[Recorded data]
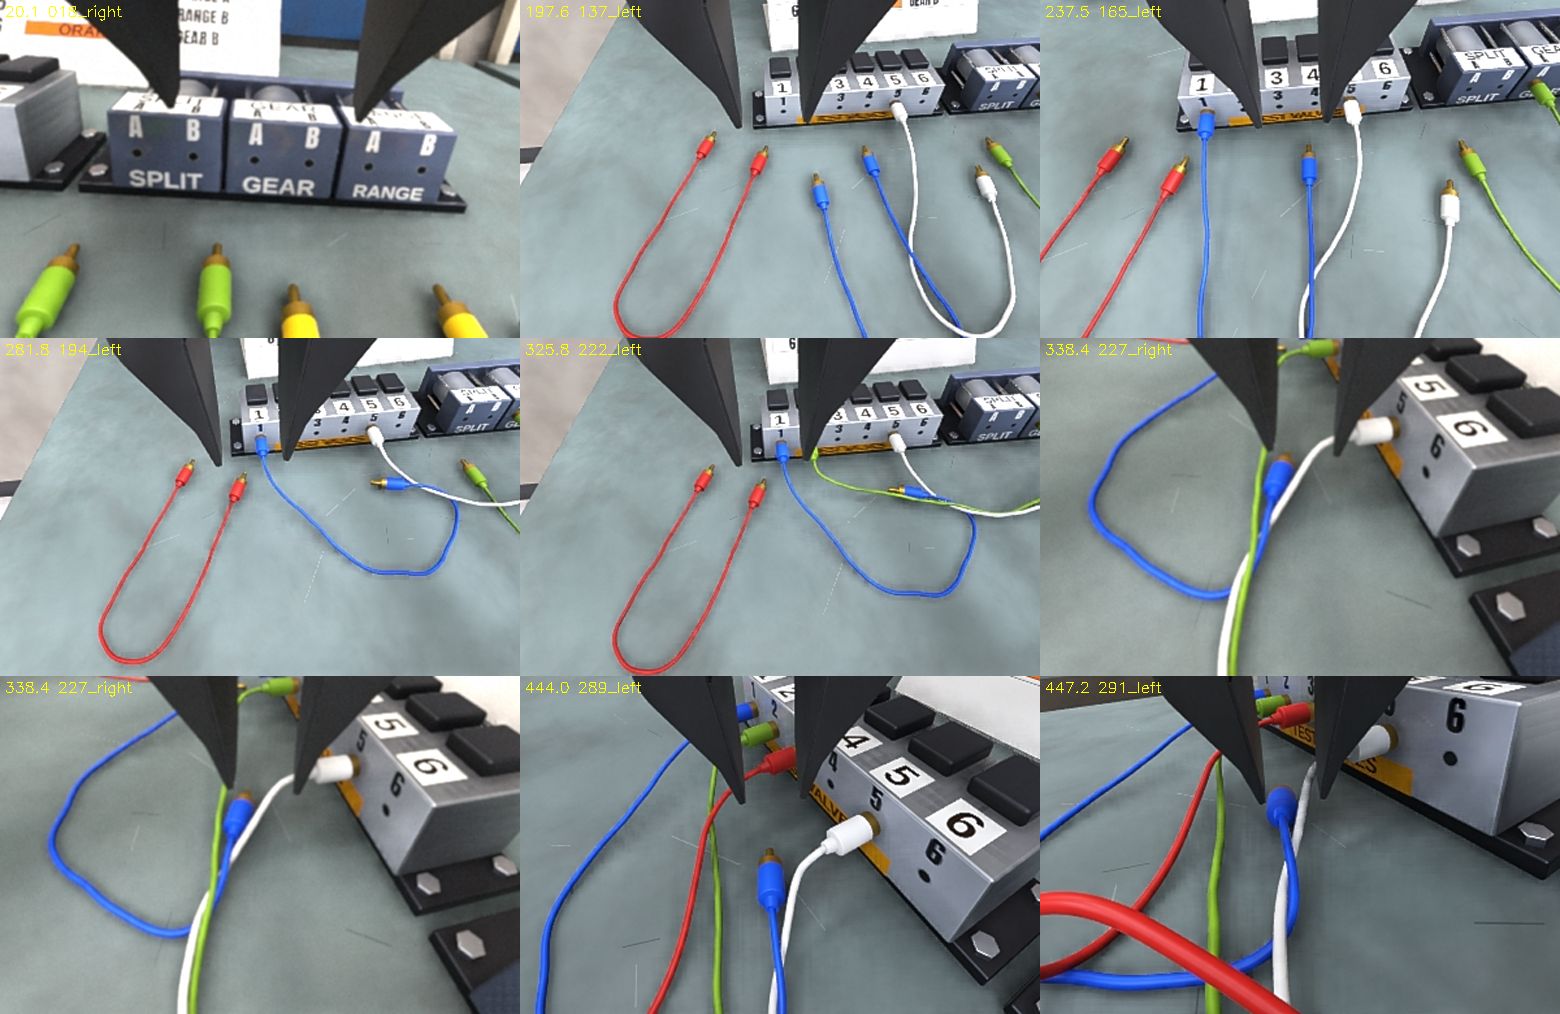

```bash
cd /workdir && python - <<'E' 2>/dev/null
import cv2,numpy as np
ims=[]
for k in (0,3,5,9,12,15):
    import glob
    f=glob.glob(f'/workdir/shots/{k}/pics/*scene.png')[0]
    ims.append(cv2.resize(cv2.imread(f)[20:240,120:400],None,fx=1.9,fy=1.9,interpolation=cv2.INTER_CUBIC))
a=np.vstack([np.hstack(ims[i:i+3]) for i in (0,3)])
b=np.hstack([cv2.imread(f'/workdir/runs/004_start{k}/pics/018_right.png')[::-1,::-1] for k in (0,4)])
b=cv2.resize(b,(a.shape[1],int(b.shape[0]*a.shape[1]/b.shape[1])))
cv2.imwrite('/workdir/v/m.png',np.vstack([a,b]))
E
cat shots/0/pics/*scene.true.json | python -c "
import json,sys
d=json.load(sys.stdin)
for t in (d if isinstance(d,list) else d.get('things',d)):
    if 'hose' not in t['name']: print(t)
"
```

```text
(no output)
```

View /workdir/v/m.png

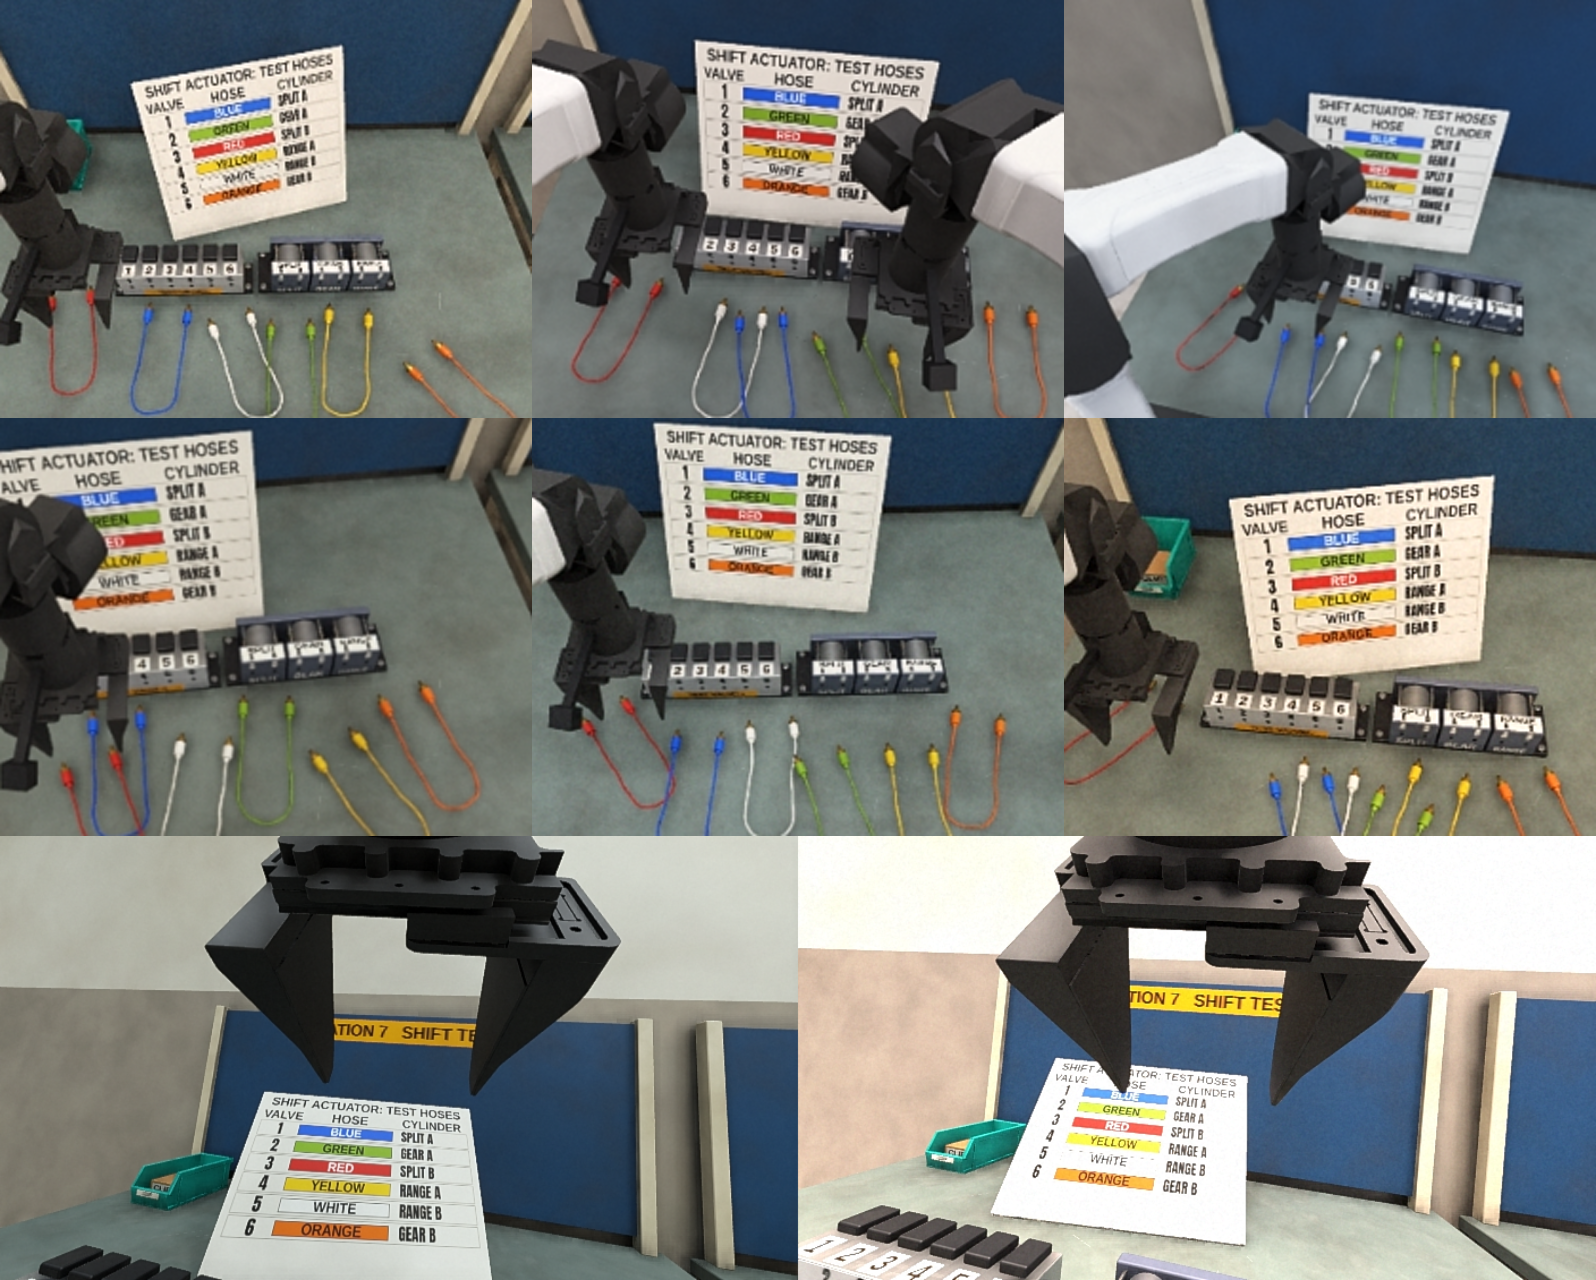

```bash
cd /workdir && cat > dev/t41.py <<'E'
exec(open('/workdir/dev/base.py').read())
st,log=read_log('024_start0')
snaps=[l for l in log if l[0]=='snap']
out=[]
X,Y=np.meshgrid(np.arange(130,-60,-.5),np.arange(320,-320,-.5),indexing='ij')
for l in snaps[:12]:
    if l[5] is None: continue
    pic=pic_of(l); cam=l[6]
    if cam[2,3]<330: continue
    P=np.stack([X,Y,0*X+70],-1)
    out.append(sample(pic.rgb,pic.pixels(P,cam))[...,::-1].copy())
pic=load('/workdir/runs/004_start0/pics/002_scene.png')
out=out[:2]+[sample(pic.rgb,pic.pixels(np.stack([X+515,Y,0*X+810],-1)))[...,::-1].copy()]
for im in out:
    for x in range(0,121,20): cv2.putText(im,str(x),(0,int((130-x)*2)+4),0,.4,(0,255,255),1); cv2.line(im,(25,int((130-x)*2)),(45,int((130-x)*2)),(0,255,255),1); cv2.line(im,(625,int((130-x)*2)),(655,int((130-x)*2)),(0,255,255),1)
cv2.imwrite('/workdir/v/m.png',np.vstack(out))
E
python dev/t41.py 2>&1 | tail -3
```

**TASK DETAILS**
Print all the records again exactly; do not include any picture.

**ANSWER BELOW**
```bash
cd /workdir && python - <<'E' 2>/dev/null
import cv2,numpy as np
ims=[]
for k in (0,3,5,9,12,15):
    import glob
    f=glob.glob(f'/workdir/shots/{k}/pics/*scene.png')[0]
    ims.append(cv2.resize(cv2.imread(f)[20:240,120:400],None,fx=1.9,fy=1.9,interpolation=cv2.INTER_CUBIC))
a=np.vstack([np.hstack(ims[i:i+3]) for i in (0,3)])
b=np.hstack([cv2.imread(f'/workdir/runs/004_start{k}/pics/018_right.png')[::-1,::-1] for k in (0,4)])
b=cv2.resize(b,(a.shape[1],int(b.shape[0]*a.shape[1]/b.shape[1])))
cv2.imwrite('/workdir/v/m.png',np.vstack([a,b]))
E
cat shots/0/pics/*scene.true.json | python -c "
import json,sys
d=json.load(sys.stdin)
for t in (d if isinstance(d,list) else d.get('things',d)):
    if 'hose' not in t['name']: print(t)
"
```

```text
(no output)
```

View /workdir/v/m.png


```bash
cd /workdir && cat > dev/t41.py <<'E'
exec(open('/workdir/dev/base.py').read())
st,log=read_log('024_start0')
snaps=[l for l in log if l[0]=='snap']
out=[]
X,Y=np.meshgrid(np.arange(130,-60,-.5),np.arange(320,-320,-.5),indexing='ij')
for l in snaps[:12]:
    if l[5] is None: continue
    pic=pic_of(l); cam=l[6]
    if cam[2,3]<330: continue
    P=np.stack([X,Y,0*X+70],-1)
    out.append(sample(pic.rgb,pic.pixels(P,cam))[...,::-1].copy())
pic=load('/workdir/runs/004_start0/pics/002_scene.png')
out=out[:2]+[sample(pic.rgb,pic.pixels(np.stack([X+515,Y,0*X+810],-1)))[...,::-1].copy()]
for im in out:
    for x in range(0,121,20): cv2.putText(im,str(x),(0,int((130-x)*2)+4),0,.4,(0,255,255),1); cv2.line(im,(25,int((130-x)*2)),(45,int((130-x)*2)),(0,255,255),1); cv2.line(im,(625,int((130-x)*2)),(655,int((130-x)*2)),(0,255,255),1)
cv2.imwrite('/workdir/v/m.png',np.vstack(out))
E
python dev/t41.py 2>&1 | tail -3
```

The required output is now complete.